И мне вдруг захотелось, чтобы он рассказал то, что ему припомнилось. Какой он всё-таки непонятный человек— не то «против» меня сейчас, не то «за»!

— Вот я, например, — продолжал Шурик, — я никогда никуда не лезу, а всегда и всё делаю по-своему. Что, хуже, что ли, да?

— Погоди, — снова остановил его начальник, — заладил одно и то же: я да я… Конечно, твоя психология хуже. В одном только лучше — с ней жить удобнее. А как он хочет, так будет потрудней. Но я вот чего не пойму: кто же тебя всему этому научил? Отец? Хотя отец у тебя на войне голову положил. С кем живёшь-то?

— С мамой и с бабушкой.
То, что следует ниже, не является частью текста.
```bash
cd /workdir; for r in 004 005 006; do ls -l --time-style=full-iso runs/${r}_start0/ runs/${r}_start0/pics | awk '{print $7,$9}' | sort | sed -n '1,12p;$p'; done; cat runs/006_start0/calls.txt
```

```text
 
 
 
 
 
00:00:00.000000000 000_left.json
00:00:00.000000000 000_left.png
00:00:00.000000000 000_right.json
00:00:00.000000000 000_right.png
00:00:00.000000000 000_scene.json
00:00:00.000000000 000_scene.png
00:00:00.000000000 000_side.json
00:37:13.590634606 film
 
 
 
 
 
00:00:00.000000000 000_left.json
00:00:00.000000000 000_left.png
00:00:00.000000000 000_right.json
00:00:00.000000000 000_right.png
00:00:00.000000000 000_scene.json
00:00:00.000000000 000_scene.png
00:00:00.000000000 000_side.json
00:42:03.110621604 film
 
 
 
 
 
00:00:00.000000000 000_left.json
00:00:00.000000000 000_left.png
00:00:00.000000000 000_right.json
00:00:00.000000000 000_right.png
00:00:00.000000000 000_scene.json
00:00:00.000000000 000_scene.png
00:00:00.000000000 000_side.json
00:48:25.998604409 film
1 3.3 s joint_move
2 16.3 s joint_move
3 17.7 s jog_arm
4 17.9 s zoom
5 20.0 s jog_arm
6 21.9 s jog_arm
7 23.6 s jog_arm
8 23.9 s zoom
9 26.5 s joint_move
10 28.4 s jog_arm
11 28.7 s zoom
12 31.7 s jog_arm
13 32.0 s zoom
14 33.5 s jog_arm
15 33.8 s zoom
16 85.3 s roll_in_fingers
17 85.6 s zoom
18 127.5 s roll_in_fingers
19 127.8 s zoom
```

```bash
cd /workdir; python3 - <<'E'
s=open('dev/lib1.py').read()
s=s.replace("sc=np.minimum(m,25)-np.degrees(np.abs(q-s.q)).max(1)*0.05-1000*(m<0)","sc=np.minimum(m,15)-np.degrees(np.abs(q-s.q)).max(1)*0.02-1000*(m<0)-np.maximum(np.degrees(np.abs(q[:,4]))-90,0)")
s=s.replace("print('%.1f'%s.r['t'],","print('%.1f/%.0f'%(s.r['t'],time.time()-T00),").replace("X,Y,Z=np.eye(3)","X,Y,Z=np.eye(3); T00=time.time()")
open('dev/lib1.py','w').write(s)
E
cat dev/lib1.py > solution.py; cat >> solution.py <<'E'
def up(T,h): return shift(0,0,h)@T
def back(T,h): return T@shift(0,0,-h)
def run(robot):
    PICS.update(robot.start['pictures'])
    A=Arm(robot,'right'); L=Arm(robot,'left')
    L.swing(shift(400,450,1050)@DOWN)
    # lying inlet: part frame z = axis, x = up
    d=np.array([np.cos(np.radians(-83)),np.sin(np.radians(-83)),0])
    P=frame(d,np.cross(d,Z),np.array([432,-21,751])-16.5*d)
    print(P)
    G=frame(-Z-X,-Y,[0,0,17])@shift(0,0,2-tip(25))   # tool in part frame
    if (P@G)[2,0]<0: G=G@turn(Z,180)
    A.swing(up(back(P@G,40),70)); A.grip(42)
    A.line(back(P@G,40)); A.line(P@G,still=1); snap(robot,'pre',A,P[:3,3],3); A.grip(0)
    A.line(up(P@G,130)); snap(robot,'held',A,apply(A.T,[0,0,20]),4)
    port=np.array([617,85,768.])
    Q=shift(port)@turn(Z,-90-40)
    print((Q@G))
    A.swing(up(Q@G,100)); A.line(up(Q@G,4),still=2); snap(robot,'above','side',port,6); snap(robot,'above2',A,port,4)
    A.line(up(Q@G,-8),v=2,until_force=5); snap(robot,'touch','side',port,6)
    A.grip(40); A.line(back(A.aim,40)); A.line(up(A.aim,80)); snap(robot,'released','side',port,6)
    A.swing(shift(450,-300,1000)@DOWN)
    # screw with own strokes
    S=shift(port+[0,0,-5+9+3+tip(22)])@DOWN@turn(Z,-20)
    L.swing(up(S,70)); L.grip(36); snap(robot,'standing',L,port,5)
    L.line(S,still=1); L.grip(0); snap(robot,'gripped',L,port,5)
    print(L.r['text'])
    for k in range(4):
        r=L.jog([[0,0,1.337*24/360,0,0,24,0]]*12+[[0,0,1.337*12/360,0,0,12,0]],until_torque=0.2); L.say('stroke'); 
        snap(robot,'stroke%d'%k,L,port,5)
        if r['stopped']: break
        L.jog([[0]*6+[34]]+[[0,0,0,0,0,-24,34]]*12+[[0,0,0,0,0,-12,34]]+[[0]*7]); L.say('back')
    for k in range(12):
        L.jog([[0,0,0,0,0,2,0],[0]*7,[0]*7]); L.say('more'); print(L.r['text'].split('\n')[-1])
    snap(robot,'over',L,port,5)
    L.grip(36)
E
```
Я же вам говорил уже…

— Бедно, трудно небось живёте?

— Нет, мы хорошо живём!

— Ну понятно, ты своих выдавать не будешь.

Мы затихли, и тогда явственно услышали какое-то странное поскрёбывание и сдавленные шёпоты и стуки…

За окном в синем небе висела желтоватая луна, тихо шумели деревья, и, может быть, это показалось, что кто-то есть за окном. Ветер там… Ветер гуляет?

Это был не ветер. Это ребята подтаскивали к нашему окну тяжёлую садовую скамейку, чтобы можно было встать на неё ногами, и тащили они эту скамейку, должно быть, от самой столовой — ближе, я знаю, скамеек не было…

— Ребята, алё! Начальник спит? — спросила первая показавшаяся над подоконником голова.

Мы молчали.

— Эй, Табак, ты спишь?

— Нет, — ответил я, — а что?

— Ничего, — сказала вторая голова, являясь рядышком с первой.

И вдруг, будто кто-то арбузов или футбольных мячей наставил в окне, голова к голове, касаясь оттопыренными ушами, возник тут чуть не весь наш третий отряд и загомонил наперебой, торопливо, но весело и горячо.

— Табак! — говорили они мне, и новое прозвище мне нравилось. — Слушай! Бойкоту капут, понял? Давай скорей выходи!